True to life in that there’s a lot of ways to die, but less so in the sense that many of them in Badlands involve space monsters and dinosaurs, for some reason. I’m not sure I exacted vengeance on any of the outlaws that gunned down my lady and the youngins much less felled the game’s big bad, Landolph. (I’m pretty sure that’s supposed to be “Randolph.”) Also, it’s pretty clear that neither of my parents ever watched me play the game, as it’s violent enough that Mappy or Our Run or even Street Fighter would have made for a more appropriate in-lobby timekiller.

Saturday, December 6, 2008

How’s Your Mom’s Pill Addiction?

I knew I recognized her from somewhere.

In the end credits to the most recent 30 Rock — which concerned Liz Lemon’s high school reunion and which was amazing — I saw the name Robyn Lively. In the episode, she played Kelsey Winthrop, a popular girl who tormented Liz during their high school years.



A check at IMDb revelas that Lively is, in fact, the actress who also played Lana Budding Milford, the Twin Peaks character who appeared regularly in the show’s second season as the woman who would seduce men who would then die.

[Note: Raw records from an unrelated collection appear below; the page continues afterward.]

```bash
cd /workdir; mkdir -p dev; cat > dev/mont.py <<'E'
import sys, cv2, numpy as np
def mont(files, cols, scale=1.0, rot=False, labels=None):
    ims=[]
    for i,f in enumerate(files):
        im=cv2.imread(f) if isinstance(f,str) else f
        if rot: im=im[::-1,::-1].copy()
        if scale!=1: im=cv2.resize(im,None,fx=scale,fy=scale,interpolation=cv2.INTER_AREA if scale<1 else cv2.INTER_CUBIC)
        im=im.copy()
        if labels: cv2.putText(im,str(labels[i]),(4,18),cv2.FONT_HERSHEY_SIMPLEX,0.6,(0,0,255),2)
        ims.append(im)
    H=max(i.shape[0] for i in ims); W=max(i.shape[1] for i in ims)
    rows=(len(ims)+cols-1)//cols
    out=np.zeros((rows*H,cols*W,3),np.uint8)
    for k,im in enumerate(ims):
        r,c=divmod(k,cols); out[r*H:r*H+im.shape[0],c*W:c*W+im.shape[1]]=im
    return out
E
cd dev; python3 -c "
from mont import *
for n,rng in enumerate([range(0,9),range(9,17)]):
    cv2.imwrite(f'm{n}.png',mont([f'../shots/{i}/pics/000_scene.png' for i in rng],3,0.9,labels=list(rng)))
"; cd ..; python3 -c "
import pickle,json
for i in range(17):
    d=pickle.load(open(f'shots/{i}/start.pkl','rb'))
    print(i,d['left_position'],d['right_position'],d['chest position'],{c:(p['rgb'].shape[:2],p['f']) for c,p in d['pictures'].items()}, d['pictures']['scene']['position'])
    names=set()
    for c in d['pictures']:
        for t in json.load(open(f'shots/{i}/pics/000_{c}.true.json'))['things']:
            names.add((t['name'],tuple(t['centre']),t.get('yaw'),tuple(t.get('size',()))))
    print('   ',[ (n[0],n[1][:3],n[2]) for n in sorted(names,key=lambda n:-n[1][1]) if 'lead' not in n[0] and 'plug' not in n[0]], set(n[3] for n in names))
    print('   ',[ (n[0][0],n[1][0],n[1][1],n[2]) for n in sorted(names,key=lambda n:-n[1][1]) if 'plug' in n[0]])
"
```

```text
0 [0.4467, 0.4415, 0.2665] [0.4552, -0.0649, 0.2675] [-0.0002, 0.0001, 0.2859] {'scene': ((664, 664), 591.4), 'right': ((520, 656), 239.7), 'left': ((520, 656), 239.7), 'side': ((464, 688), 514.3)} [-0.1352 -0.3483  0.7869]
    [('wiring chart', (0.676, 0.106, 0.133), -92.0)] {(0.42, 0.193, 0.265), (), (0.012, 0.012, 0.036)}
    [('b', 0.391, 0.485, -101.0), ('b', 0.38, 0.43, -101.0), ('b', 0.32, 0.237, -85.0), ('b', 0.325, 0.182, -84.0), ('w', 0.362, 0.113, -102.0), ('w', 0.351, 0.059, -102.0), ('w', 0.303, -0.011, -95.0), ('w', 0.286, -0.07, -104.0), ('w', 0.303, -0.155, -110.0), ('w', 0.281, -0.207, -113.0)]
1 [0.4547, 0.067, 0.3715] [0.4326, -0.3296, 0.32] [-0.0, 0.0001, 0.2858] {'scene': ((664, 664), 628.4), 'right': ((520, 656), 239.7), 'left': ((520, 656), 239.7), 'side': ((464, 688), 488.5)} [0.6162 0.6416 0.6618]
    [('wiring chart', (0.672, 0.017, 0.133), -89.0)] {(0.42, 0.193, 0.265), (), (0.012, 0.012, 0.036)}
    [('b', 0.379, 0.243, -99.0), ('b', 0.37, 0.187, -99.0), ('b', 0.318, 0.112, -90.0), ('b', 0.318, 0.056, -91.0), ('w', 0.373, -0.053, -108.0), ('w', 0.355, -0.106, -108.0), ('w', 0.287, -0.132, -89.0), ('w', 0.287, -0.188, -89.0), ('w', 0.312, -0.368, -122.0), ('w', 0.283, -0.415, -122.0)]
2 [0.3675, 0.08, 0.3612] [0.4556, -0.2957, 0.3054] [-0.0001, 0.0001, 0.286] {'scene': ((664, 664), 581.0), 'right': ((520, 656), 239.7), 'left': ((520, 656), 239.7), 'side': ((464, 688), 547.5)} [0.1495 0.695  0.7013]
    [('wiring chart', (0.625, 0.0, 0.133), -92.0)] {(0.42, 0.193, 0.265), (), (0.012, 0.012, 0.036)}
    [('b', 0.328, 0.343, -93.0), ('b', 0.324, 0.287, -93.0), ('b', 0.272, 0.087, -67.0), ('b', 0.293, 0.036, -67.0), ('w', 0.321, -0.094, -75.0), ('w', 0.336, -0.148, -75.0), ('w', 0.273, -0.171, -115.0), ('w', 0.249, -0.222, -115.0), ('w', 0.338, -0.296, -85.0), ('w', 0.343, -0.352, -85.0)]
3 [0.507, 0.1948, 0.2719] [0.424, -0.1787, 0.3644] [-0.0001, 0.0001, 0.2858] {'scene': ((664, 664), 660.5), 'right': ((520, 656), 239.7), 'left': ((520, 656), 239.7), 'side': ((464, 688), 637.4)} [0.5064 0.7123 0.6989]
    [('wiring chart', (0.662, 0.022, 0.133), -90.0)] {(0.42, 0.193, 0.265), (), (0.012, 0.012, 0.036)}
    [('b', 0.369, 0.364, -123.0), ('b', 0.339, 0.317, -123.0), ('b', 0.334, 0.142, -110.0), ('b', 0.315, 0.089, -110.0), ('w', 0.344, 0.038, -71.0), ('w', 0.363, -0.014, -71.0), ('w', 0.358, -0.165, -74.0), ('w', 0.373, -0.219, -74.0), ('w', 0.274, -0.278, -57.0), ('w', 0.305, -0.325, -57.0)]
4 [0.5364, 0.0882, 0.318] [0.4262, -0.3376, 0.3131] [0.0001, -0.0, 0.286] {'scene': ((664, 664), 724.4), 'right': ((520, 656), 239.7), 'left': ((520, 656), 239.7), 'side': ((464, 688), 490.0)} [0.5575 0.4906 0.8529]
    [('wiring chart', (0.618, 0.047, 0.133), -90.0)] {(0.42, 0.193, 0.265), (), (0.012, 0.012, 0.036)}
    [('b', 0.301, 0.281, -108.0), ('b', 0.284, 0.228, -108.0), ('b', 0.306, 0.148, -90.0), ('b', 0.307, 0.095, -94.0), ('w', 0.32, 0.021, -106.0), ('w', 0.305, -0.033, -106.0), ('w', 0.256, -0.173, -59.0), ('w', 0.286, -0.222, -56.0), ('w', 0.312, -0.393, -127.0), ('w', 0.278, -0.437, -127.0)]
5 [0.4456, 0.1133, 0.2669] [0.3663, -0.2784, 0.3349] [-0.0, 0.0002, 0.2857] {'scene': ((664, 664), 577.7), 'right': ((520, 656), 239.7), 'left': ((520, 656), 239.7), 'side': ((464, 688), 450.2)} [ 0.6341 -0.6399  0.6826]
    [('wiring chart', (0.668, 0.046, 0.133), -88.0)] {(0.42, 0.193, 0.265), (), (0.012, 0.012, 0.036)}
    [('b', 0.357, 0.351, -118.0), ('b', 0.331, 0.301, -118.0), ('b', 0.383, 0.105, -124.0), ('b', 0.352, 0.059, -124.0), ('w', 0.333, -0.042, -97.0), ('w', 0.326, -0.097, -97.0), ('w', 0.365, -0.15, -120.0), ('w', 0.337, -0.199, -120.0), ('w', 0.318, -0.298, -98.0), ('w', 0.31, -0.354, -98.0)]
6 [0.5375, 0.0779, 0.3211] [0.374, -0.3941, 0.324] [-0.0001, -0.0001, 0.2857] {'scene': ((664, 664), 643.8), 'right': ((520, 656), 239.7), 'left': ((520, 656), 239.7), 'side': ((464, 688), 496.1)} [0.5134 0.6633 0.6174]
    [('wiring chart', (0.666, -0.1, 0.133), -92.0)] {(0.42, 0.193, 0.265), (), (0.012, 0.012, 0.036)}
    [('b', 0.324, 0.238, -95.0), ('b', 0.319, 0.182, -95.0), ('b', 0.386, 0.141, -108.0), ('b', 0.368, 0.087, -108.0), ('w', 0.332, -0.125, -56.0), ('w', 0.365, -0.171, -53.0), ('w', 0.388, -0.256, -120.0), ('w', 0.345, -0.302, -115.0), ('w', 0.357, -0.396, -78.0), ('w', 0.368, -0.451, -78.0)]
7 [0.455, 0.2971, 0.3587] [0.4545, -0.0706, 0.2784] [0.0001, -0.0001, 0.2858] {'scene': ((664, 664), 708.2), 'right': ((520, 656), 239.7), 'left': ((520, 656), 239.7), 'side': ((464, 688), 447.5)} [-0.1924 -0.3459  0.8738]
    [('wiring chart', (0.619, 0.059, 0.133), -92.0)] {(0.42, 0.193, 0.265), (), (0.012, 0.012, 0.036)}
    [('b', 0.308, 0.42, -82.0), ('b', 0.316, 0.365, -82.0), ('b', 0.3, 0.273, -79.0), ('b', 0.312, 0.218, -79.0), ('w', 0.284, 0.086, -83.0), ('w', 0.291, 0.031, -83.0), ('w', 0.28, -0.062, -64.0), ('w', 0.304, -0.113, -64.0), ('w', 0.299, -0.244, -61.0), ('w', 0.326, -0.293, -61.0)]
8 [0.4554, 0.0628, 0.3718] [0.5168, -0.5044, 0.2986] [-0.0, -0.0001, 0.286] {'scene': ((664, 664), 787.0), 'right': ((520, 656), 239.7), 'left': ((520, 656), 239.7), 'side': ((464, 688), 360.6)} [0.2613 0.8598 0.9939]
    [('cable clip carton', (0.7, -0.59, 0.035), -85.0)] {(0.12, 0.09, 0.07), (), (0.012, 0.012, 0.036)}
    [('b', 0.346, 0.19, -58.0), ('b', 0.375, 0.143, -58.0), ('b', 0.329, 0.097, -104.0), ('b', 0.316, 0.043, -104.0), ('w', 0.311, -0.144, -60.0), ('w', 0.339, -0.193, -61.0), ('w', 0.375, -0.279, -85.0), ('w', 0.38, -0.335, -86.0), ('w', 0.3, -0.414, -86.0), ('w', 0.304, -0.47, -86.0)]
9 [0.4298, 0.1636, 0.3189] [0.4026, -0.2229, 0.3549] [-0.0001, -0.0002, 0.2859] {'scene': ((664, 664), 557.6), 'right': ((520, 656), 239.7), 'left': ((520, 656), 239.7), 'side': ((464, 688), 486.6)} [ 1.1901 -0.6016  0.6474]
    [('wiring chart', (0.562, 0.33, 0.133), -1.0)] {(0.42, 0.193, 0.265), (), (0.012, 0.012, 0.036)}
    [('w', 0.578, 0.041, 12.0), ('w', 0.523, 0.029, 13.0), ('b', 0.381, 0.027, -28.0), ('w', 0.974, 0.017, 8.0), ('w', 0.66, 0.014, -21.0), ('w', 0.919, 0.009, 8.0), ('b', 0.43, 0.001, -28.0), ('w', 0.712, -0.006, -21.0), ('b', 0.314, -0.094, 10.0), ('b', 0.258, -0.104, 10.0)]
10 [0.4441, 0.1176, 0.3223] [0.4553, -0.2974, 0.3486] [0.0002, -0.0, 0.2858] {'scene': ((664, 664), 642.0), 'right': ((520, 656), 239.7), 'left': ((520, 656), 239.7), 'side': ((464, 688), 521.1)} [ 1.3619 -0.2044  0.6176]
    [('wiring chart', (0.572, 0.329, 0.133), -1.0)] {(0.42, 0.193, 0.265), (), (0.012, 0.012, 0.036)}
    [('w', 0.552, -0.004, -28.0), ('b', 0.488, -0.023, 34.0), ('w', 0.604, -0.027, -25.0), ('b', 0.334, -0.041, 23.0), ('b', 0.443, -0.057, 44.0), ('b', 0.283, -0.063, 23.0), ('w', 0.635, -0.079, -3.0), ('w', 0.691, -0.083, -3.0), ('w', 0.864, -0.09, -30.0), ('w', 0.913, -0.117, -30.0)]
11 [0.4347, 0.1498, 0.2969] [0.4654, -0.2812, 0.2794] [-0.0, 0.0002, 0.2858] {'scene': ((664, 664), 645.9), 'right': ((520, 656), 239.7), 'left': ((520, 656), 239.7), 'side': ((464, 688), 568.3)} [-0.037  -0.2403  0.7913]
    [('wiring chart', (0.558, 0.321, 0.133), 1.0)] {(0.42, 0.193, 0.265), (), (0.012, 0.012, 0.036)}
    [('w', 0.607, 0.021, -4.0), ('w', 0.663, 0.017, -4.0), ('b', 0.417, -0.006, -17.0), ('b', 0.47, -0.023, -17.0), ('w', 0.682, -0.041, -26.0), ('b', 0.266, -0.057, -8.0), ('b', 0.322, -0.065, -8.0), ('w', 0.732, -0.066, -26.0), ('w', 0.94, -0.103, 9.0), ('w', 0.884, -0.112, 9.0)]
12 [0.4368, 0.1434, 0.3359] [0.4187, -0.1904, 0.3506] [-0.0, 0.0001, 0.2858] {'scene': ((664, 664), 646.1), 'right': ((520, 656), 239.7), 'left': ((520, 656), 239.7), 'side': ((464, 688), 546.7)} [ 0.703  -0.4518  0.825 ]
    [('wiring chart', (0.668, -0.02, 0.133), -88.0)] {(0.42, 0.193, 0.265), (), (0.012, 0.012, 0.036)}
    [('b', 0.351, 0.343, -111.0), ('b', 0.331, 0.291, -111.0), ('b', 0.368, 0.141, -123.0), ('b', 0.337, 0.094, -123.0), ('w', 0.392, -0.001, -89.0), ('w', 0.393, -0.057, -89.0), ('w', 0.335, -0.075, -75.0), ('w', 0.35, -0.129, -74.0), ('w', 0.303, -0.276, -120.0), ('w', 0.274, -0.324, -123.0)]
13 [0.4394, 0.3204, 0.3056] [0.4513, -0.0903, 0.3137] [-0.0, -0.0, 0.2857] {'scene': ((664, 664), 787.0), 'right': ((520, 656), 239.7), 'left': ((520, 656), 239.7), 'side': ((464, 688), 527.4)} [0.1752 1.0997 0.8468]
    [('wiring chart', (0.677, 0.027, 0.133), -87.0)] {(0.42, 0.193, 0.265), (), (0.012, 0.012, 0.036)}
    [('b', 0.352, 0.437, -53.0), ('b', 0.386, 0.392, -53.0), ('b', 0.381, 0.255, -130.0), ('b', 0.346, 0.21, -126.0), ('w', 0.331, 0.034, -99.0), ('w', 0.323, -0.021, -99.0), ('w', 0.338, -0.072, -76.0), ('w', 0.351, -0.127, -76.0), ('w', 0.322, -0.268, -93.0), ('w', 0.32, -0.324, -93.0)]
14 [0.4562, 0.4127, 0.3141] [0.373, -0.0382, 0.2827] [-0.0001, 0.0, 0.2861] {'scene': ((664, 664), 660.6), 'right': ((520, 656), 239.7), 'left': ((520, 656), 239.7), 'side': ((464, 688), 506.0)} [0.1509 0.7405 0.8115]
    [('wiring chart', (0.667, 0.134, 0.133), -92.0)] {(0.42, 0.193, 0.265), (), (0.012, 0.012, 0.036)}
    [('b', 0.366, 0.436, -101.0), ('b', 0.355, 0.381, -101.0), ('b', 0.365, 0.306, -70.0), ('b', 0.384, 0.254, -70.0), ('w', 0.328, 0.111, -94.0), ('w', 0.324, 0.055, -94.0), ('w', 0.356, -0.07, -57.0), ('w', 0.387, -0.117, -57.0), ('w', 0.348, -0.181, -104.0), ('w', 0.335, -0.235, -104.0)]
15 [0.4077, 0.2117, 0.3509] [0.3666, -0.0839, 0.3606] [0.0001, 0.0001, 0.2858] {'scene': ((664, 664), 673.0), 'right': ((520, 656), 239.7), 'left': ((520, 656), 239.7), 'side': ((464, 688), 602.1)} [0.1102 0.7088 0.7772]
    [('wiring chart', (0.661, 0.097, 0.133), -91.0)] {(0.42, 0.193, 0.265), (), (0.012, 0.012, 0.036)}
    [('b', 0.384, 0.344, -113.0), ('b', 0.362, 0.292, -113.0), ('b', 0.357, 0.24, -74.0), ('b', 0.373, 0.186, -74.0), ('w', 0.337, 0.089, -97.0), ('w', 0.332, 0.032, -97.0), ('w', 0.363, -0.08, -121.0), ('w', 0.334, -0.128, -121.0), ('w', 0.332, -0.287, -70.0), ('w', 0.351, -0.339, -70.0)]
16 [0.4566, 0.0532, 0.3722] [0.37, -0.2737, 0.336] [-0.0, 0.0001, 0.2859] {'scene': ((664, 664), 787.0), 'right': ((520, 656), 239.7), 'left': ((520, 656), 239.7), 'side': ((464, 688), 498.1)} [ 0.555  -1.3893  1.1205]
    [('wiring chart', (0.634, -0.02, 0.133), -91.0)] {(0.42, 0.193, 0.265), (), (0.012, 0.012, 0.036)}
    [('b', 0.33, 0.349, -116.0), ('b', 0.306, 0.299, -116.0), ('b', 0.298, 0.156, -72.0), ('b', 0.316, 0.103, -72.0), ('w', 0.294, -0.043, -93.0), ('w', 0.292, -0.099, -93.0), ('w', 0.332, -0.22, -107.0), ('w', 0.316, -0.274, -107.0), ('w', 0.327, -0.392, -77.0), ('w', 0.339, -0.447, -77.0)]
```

The death touch didn’t prevent her from marrying both the mayor’s brother and, after he died, the mayor himself within the span of a few episodes.



Extra random: She’s also the older sister of Gossip Girl star Blake Lively, which would make sense of the fact that I read online that the younger Lively would star in a 30 Rock episode this season in a flashback to Liz’s high school years. It would have been great if Lively Junior had been the one to play the younger Kelsey Winthrop.

Spin the Middle Side Topwise

I realize that the words of the week so far have excluded adverbs, and that’s racist. Hence, what’s below.
deasil (DEE-zel) — adverb: clockwise, righthandwards, following the direction of the sun’s movement.
It’s good to know that there’s a rarer, less comprehensible term to shout when you’re advising someone how to solve a Rubik’s cube. Right? Deasil — which seems to be pronounced almost exactly like the name of the fuel, which was named after German mechanical engineer Rudolph Diesel — comes from an Old Irish word that ultimately shares a connection with the Latin dexter, which World Wide Words notes meant “right” but even long ago was already exhibiting the associations with “skillful” and “good” that we have today with dexterous. Deasil compares with the even weirder widdershins, which means “counterclockwise,” “lefthandwards” or simply “in the wrong way.” Both deasil and widdershins have some association with old witchcraft practices, I’m told. And this makes sense, because I imagine certain kinds of spiritualists had right ways and wrongs ways to dance around campfires.

Now go forth and be confusing with your directions.